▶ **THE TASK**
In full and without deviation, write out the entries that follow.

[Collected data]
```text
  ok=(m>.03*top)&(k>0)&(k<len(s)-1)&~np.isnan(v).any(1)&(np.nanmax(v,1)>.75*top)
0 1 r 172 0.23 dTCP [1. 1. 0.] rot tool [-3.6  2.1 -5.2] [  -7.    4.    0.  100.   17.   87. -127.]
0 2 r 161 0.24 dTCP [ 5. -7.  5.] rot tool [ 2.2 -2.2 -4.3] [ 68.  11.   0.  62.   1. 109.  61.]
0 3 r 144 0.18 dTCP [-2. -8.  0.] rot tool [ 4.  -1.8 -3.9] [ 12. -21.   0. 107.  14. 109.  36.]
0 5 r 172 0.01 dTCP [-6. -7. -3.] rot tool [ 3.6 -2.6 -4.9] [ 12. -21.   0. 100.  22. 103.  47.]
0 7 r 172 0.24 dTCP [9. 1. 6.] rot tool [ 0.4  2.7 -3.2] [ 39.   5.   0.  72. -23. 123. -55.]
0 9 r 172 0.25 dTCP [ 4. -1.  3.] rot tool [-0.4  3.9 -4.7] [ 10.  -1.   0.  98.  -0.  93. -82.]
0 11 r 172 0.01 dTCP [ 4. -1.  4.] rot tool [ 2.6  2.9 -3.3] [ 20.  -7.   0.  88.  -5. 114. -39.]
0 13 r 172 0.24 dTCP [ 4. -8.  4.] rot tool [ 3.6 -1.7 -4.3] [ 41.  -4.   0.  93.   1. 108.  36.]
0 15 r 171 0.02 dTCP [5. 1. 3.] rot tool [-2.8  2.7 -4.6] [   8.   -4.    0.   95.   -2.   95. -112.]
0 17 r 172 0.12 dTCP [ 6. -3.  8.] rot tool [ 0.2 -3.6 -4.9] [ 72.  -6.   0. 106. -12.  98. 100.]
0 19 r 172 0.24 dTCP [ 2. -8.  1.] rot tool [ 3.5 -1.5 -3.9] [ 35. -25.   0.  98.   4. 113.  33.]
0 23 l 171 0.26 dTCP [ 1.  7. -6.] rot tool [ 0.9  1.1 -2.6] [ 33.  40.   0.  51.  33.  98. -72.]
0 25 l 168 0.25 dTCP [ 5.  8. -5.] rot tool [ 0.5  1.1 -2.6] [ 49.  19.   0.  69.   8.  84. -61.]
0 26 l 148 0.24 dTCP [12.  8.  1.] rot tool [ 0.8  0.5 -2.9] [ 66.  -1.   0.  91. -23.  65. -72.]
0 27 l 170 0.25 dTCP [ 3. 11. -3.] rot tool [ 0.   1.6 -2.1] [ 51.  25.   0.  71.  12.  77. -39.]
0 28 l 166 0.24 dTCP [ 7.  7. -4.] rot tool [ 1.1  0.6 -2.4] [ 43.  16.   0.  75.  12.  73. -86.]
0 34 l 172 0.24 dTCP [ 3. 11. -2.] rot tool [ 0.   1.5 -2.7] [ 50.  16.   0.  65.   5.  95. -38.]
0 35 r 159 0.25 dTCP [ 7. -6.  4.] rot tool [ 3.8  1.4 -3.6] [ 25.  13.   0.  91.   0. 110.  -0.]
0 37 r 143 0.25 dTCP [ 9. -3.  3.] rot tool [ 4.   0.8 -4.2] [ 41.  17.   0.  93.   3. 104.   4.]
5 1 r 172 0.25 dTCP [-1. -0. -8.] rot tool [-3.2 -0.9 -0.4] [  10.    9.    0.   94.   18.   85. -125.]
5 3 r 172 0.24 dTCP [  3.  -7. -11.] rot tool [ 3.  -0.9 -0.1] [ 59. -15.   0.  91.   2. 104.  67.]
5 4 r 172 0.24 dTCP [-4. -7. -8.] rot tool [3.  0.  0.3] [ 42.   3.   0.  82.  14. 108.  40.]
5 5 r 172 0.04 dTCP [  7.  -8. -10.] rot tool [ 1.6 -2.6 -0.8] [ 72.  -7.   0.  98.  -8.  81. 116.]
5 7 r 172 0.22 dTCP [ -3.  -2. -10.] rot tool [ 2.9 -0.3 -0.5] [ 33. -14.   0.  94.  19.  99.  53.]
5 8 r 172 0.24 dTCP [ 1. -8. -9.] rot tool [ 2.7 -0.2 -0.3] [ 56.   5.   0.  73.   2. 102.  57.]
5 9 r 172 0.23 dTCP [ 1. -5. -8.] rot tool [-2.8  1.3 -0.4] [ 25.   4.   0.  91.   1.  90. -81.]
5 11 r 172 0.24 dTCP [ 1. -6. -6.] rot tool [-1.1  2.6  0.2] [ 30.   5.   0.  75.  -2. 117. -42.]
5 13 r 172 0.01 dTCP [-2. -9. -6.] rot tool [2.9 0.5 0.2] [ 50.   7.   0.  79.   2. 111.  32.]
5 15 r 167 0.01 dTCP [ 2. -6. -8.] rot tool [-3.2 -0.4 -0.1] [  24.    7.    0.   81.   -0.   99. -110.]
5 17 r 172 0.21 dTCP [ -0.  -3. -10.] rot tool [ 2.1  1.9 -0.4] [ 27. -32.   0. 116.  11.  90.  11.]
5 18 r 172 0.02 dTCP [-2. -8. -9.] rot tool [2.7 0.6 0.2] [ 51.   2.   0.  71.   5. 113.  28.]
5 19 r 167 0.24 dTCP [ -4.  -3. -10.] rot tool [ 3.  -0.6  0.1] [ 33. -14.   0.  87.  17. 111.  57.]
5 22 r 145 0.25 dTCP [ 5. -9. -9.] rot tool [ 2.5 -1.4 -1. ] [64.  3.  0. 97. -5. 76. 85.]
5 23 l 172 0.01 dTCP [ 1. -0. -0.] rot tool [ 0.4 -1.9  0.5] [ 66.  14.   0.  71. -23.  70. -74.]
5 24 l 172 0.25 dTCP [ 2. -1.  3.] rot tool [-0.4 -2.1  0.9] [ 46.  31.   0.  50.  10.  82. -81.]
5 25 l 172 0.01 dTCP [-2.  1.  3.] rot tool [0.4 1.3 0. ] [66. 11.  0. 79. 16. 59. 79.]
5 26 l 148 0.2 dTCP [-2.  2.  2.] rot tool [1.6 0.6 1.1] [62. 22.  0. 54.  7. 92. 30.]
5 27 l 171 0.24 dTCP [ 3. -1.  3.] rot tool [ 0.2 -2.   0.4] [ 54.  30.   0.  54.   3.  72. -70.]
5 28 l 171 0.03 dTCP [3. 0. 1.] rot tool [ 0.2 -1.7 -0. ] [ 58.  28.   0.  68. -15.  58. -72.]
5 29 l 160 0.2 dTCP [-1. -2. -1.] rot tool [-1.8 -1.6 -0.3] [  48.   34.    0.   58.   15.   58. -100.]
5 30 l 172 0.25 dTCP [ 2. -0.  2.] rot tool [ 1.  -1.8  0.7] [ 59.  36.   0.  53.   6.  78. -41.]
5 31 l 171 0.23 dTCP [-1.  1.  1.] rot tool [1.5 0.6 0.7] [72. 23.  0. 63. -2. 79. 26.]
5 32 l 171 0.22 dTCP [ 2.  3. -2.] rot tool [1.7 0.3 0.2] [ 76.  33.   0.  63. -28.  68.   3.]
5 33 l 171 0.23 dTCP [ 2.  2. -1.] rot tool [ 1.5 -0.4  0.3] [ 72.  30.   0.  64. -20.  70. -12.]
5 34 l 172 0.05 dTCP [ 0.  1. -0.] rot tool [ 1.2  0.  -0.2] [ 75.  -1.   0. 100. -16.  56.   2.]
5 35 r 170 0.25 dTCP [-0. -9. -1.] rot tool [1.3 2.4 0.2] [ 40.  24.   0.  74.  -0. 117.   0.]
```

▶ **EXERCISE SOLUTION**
```text
  ok=(m>.03*top)&(k>0)&(k<len(s)-1)&~np.isnan(v).any(1)&(np.nanmax(v,1)>.75*top)
0 1 r 172 0.23 dTCP [1. 1. 0.] rot tool [-3.6  2.1 -5.2] [  -7.    4.    0.  100.   17.   87. -127.]
0 2 r 161 0.24 dTCP [ 5. -7.  5.] rot tool [ 2.2 -2.2 -4.3] [ 68.  11.   0.  62.   1. 109.  61.]
0 3 r 144 0.18 dTCP [-2. -8.  0.] rot tool [ 4.  -1.8 -3.9] [ 12. -21.   0. 107.  14. 109.  36.]
0 5 r 172 0.01 dTCP [-6. -7. -3.] rot tool [ 3.6 -2.6 -4.9] [ 12. -21.   0. 100.  22. 103.  47.]
0 7 r 172 0.24 dTCP [9. 1. 6.] rot tool [ 0.4  2.7 -3.2] [ 39.   5.   0.  72. -23. 123. -55.]
0 9 r 172 0.25 dTCP [ 4. -1.  3.] rot tool [-0.4  3.9 -4.7] [ 10.  -1.   0.  98.  -0.  93. -82.]
0 11 r 172 0.01 dTCP [ 4. -1.  4.] rot tool [ 2.6  2.9 -3.3] [ 20.  -7.   0.  88.  -5. 114. -39.]
0 13 r 172 0.24 dTCP [ 4. -8.  4.] rot tool [ 3.6 -1.7 -4.3] [ 41.  -4.   0.  93.   1. 108.  36.]
0 15 r 171 0.02 dTCP [5. 1. 3.] rot tool [-2.8  2.7 -4.6] [   8.   -4.    0.   95.   -2.   95. -112.]
0 17 r 172 0.12 dTCP [ 6. -3.  8.] rot tool [ 0.2 -3.6 -4.9] [ 72.  -6.   0. 106. -12.  98. 100.]
0 19 r 172 0.24 dTCP [ 2. -8.  1.] rot tool [ 3.5 -1.5 -3.9] [ 35. -25.   0.  98.   4. 113.  33.]
0 23 l 171 0.26 dTCP [ 1.  7. -6.] rot tool [ 0.9  1.1 -2.6] [ 33.  40.   0.  51.  33.  98. -72.]
0 25 l 168 0.25 dTCP [ 5.  8. -5.] rot tool [ 0.5  1.1 -2.6] [ 49.  19.   0.  69.   8.  84. -61.]
0 26 l 148 0.24 dTCP [12.  8.  1.] rot tool [ 0.8  0.5 -2.9] [ 66.  -1.   0.  91. -23.  65. -72.]
0 27 l 170 0.25 dTCP [ 3. 11. -3.] rot tool [ 0.   1.6 -2.1] [ 51.  25.   0.  71.  12.  77. -39.]
0 28 l 166 0.24 dTCP [ 7.  7. -4.] rot tool [ 1.1  0.6 -2.4] [ 43.  16.   0.  75.  12.  73. -86.]
0 34 l 172 0.24 dTCP [ 3. 11. -2.] rot tool [ 0.   1.5 -2.7] [ 50.  16.   0.  65.   5.  95. -38.]
0 35 r 159 0.25 dTCP [ 7. -6.  4.] rot tool [ 3.8  1.4 -3.6] [ 25.  13.   0.  91.   0. 110.  -0.]
0 37 r 143 0.25 dTCP [ 9. -3.  3.] rot tool [ 4.   0.8 -4.2] [ 41.  17.   0.  93.   3. 104.   4.]
5 1 r 172 0.25 dTCP [-1. -0. -8.] rot tool [-3.2 -0.9 -0.4] [  10.    9.    0.   94.   18.   85. -125.]
5 3 r 172 0.24 dTCP [  3.  -7. -11.] rot tool [ 3.  -0.9 -0.1] [ 59. -15.   0.  91.   2. 104.  67.]
5 4 r 172 0.24 dTCP [-4. -7. -8.] rot tool [3.  0.  0.3] [ 42.   3.   0.  82.  14. 108.  40.]
5 5 r 172 0.04 dTCP [  7.  -8. -10.] rot tool [ 1.6 -2.6 -0.8] [ 72.  -7.   0.  98.  -8.  81. 116.]
5 7 r 172 0.22 dTCP [ -3.  -2. -10.] rot tool [ 2.9 -0.3 -0.5] [ 33. -14.   0.  94.  19.  99.  53.]
5 8 r 172 0.24 dTCP [ 1. -8. -9.] rot tool [ 2.7 -0.2 -0.3] [ 56.   5.   0.  73.   2. 102.  57.]
5 9 r 172 0.23 dTCP [ 1. -5. -8.] rot tool [-2.8  1.3 -0.4] [ 25.   4.   0.  91.   1.  90. -81.]
5 11 r 172 0.24 dTCP [ 1. -6. -6.] rot tool [-1.1  2.6  0.2] [ 30.   5.   0.  75.  -2. 117. -42.]
5 13 r 172 0.01 dTCP [-2. -9. -6.] rot tool [2.9 0.5 0.2] [ 50.   7.   0.  79.   2. 111.  32.]
5 15 r 167 0.01 dTCP [ 2. -6. -8.] rot tool [-3.2 -0.4 -0.1] [  24.    7.    0.   81.   -0.   99. -110.]
5 17 r 172 0.21 dTCP [ -0.  -3. -10.] rot tool [ 2.1  1.9 -0.4] [ 27. -32.   0. 116.  11.  90.  11.]
5 18 r 172 0.02 dTCP [-2. -8. -9.] rot tool [2.7 0.6 0.2] [ 51.   2.   0.  71.   5. 113.  28.]
5 19 r 167 0.24 dTCP [ -4.  -3. -10.] rot tool [ 3.  -0.6  0.1] [ 33. -14.   0.  87.  17. 111.  57.]
5 22 r 145 0.25 dTCP [ 5. -9. -9.] rot tool [ 2.5 -1.4 -1. ] [64.  3.  0. 97. -5. 76. 85.]
5 23 l 172 0.01 dTCP [ 1. -0. -0.] rot tool [ 0.4 -1.9  0.5] [ 66.  14.   0.  71. -23.  70. -74.]
5 24 l 172 0.25 dTCP [ 2. -1.  3.] rot tool [-0.4 -2.1  0.9] [ 46.  31.   0.  50.  10.  82. -81.]
5 25 l 172 0.01 dTCP [-2.  1.  3.] rot tool [0.4 1.3 0. ] [66. 11.  0. 79. 16. 59. 79.]
5 26 l 148 0.2 dTCP [-2.  2.  2.] rot tool [1.6 0.6 1.1] [62. 22.  0. 54.  7. 92. 30.]
5 27 l 171 0.24 dTCP [ 3. -1.  3.] rot tool [ 0.2 -2.   0.4] [ 54.  30.   0.  54.   3.  72. -70.]
5 28 l 171 0.03 dTCP [3. 0. 1.] rot tool [ 0.2 -1.7 -0. ] [ 58.  28.   0.  68. -15.  58. -72.]
5 29 l 160 0.2 dTCP [-1. -2. -1.] rot tool [-1.8 -1.6 -0.3] [  48.   34.    0.   58.   15.   58. -100.]
5 30 l 172 0.25 dTCP [ 2. -0.  2.] rot tool [ 1.  -1.8  0.7] [ 59.  36.   0.  53.   6.  78. -41.]
5 31 l 171 0.23 dTCP [-1.  1.  1.] rot tool [1.5 0.6 0.7] [72. 23.  0. 63. -2. 79. 26.]
5 32 l 171 0.22 dTCP [ 2.  3. -2.] rot tool [1.7 0.3 0.2] [ 76.  33.   0.  63. -28.  68.   3.]
5 33 l 171 0.23 dTCP [ 2.  2. -1.] rot tool [ 1.5 -0.4  0.3] [ 72.  30.   0.  64. -20.  70. -12.]
5 34 l 172 0.05 dTCP [ 0.  1. -0.] rot tool [ 1.2  0.  -0.2] [ 75.  -1.   0. 100. -16.  56.   2.]
5 35 r 170 0.25 dTCP [-0. -9. -1.] rot tool [1.3 2.4 0.2] [ 40.  24.   0.  74.  -0. 117.   0.]
```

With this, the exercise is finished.